Arkadi Plastov (1893-1972) La Fête des moissons ou la Fête au kolkhoze, 1937
Ainsi, les idées novatrices et bouillonnantes de la période précédente laissent place à des tableaux sans vie glorifiants la jeunesse, les kolkhozes, les sportifs, etc. De même, les musiciens doivent composer de la musique facile et joyeuse. Les opéras sont progressivement supplantés par la variété. La “Chanson de la patrie” et la “Marche des enthousiastes” interprétées par Lioubov Orlova sont des hymnes au travail et au patriotisme.


Fedor Chourpine (1904-1972) Le Matin de notre Patrie, 1946-1948.
Fragilisé par sa politique intérieure, Staline a largement utilisé les artistes pour redorer son image à la suite de la victoire face à l’Allemagne nazie lors de la bataille de Stalingrad.
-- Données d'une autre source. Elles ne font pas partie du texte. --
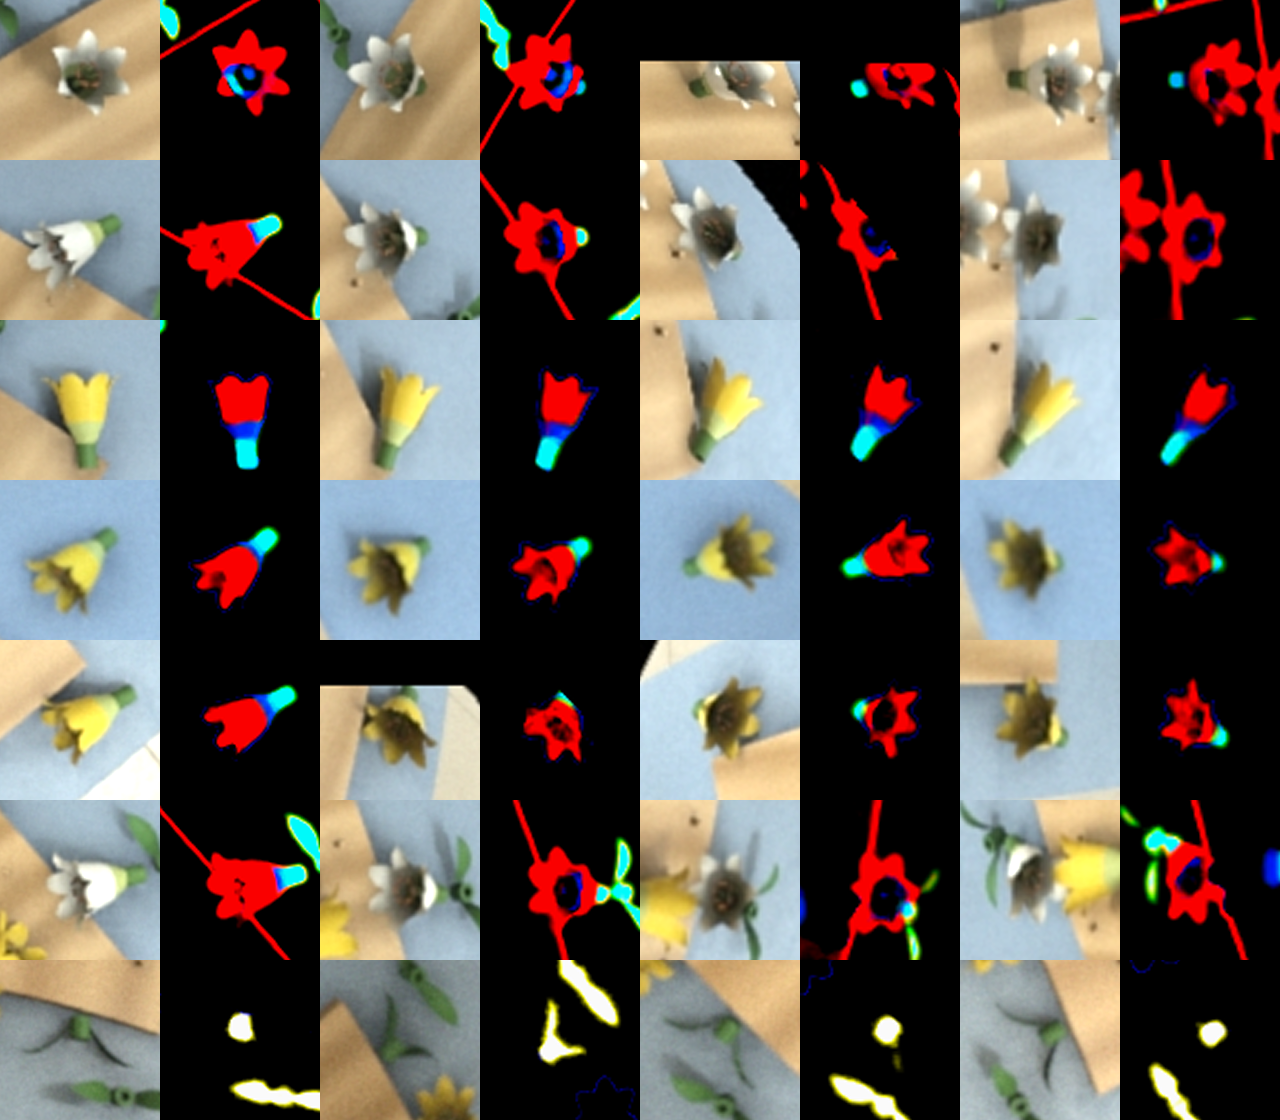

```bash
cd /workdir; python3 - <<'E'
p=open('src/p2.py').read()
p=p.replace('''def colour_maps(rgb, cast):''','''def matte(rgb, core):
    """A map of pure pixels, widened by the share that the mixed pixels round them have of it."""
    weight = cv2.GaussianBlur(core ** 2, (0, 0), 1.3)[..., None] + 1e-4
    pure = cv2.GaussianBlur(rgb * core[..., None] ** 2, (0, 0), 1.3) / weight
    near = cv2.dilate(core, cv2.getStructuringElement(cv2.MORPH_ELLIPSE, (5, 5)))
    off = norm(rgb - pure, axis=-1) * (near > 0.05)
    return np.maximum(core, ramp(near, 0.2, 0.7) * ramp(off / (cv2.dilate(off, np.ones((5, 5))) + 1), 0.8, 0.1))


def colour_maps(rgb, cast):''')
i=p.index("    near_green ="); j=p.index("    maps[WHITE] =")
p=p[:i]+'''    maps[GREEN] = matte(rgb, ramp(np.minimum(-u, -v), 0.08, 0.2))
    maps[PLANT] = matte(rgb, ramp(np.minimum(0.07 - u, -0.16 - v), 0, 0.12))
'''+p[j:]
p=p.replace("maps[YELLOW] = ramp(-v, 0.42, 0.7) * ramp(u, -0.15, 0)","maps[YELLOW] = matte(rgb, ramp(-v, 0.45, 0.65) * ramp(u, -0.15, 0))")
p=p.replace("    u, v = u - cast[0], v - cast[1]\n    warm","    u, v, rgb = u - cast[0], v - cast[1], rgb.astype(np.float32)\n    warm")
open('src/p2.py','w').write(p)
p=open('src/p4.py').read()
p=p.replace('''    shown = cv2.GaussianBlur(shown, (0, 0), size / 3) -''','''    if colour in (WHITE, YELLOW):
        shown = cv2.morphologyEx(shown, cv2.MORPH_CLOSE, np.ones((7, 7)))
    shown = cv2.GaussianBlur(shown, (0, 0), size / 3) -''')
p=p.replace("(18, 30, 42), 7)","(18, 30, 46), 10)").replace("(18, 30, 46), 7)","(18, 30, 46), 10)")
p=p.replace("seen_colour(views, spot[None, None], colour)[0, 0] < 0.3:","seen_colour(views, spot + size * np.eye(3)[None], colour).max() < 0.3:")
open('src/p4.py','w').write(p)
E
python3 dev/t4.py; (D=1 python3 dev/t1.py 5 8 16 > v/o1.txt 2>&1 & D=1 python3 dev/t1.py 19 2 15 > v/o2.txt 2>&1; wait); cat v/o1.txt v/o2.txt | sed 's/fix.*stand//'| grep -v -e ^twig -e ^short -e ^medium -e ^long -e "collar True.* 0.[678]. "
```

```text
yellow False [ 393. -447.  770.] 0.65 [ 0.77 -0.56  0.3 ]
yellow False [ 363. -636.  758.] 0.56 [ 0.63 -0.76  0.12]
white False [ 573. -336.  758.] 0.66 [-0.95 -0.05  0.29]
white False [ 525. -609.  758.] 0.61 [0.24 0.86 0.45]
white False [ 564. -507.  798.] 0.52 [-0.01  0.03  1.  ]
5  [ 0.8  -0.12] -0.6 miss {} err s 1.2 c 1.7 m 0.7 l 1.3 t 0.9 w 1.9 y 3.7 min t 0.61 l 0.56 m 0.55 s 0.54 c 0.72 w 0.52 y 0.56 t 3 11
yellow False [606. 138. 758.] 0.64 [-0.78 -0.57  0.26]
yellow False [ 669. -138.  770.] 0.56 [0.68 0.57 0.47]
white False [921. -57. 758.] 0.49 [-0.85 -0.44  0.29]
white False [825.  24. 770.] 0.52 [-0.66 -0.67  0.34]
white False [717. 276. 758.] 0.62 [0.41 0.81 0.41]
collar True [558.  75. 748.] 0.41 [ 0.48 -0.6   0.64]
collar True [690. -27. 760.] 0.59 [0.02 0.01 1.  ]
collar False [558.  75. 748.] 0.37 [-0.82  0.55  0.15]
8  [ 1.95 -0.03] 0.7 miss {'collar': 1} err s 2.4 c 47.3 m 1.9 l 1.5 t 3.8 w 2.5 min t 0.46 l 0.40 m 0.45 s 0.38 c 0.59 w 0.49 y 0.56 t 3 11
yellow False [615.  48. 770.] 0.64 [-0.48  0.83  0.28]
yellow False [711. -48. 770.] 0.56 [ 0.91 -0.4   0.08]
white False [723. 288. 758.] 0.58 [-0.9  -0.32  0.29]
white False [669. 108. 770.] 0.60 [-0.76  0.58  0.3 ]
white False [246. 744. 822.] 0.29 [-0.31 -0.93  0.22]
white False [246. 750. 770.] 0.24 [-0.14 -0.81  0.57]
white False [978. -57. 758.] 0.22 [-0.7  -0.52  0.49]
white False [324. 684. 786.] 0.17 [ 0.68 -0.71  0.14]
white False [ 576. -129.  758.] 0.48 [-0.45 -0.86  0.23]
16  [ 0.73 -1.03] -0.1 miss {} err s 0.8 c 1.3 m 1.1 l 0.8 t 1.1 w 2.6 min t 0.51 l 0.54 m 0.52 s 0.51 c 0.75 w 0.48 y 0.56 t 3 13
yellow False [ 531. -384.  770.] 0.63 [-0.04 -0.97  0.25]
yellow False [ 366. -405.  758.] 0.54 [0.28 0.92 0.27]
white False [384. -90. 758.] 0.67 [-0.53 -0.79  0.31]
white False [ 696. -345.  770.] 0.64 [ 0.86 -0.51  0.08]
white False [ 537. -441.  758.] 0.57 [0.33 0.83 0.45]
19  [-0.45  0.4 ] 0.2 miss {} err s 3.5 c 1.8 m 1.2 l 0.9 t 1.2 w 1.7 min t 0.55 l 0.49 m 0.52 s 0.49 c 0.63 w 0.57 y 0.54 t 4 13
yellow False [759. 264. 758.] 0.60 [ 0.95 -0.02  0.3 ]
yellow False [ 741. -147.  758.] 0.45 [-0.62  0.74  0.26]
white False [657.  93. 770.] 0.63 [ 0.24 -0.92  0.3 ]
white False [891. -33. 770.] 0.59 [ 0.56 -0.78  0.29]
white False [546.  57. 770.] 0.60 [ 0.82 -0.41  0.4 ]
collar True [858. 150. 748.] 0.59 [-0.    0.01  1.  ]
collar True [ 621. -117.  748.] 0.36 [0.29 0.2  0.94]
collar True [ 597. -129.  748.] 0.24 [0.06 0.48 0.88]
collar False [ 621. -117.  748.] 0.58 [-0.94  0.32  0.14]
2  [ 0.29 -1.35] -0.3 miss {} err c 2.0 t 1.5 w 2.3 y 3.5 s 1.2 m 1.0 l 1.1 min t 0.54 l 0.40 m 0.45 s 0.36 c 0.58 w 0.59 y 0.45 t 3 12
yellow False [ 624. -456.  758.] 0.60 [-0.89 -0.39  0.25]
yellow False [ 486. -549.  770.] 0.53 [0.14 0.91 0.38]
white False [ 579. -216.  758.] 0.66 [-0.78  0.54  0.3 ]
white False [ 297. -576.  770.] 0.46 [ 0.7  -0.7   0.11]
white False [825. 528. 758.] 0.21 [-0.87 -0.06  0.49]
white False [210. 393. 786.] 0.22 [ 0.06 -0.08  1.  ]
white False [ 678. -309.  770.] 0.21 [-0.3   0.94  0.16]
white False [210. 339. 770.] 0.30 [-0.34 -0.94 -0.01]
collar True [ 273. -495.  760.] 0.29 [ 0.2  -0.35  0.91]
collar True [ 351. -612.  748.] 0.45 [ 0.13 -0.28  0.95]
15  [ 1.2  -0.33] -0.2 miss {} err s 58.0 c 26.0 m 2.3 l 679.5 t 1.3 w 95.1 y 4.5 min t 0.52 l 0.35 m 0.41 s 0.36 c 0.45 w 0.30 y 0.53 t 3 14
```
De nombreux portraits sont commandés, où Staline est présenté comme le sauveur du peuple et le guide de la révolution socialiste. Cette propagande atteindra son apogée au cours de la guerre froide.
 
Victor Koretski (né en 1909) Affiche « Dans les pays capitalistes : la destinée du talent… En pays
socialiste : ouvrons la voie aux talents ! », 1948.

Pendant la période stalinienne, les artistes sont confrontés à un choix lourd de conséquences : quitter la Russie pour conserver leur liberté artistique, ou bien rester. De nombreux artistes ont fait le choix de l’exil. Ainsi, Igor Stravinski retourne pour la première fois en URSS en 1962. A l'inverse, certains artistes majeurs comme Malévitch, Prokofiev, Meyerhold ou Chostakovicth sont restés en Russie. Certains ont refusé de se voir dicter leur conduite par le pouvoir politique. Malévitch connaît rapidement la disgrâce aux yeux des autorités. Meyerhold est fusillé en 1940, accusé de trotskysme et d’espionnage. Au contraire, d’autres artistes comme Chostakovitch et Prokofiev adaptent leurs compositions à l’idéologie du régime. Par exemple, Chostakovitch compose plusieurs ballets qui mettent en avant la volonté réformatrice stalinienne. “L’Âge d’or” met ainsi en scène les aventures de footballeurs soviétiques dans l’univers capitaliste. Pourtant, ces artistes oscillent constamment entre volonté de réaliser des oeuvres novatrices et de plaire au pouvoir stalinien. Certaines oeuvres sont stigmatisées comme formalistes, et les compositeurs se normalisent aussitôt. Par la suite, Chostakovitch, Prokofiev ou Eisenstein produiront des oeuvres patriotiques dans le but de soutenir les russes pendant l’effort de guerre face à l’Allemagne nazie.






Vera Muchina, L'ouvrier et la kolkhozienne, 1937.

 


Ironie de l’histoire, Staline et Prokofiev meurent le même jour, le 5 mars 1953. La nouvelle de sa disparition, annoncée dans la presse américaine le 9 mars, ne sera divulguée en URSS que
deux jours plus tard.


Au cours de cette exposition, une question taraude l’esprit du révolutionnaire qui sommeille en nous : un projet de changement radical de la société s’accompagne-t-il forcément d’une mise au pas de pans entiers de la société, et de l’art en particulier ? 
Cette retrospective nous rappelle qu’il faut réussir à allier le pessimisme de l'intelligence à l'optimisme de la volonté.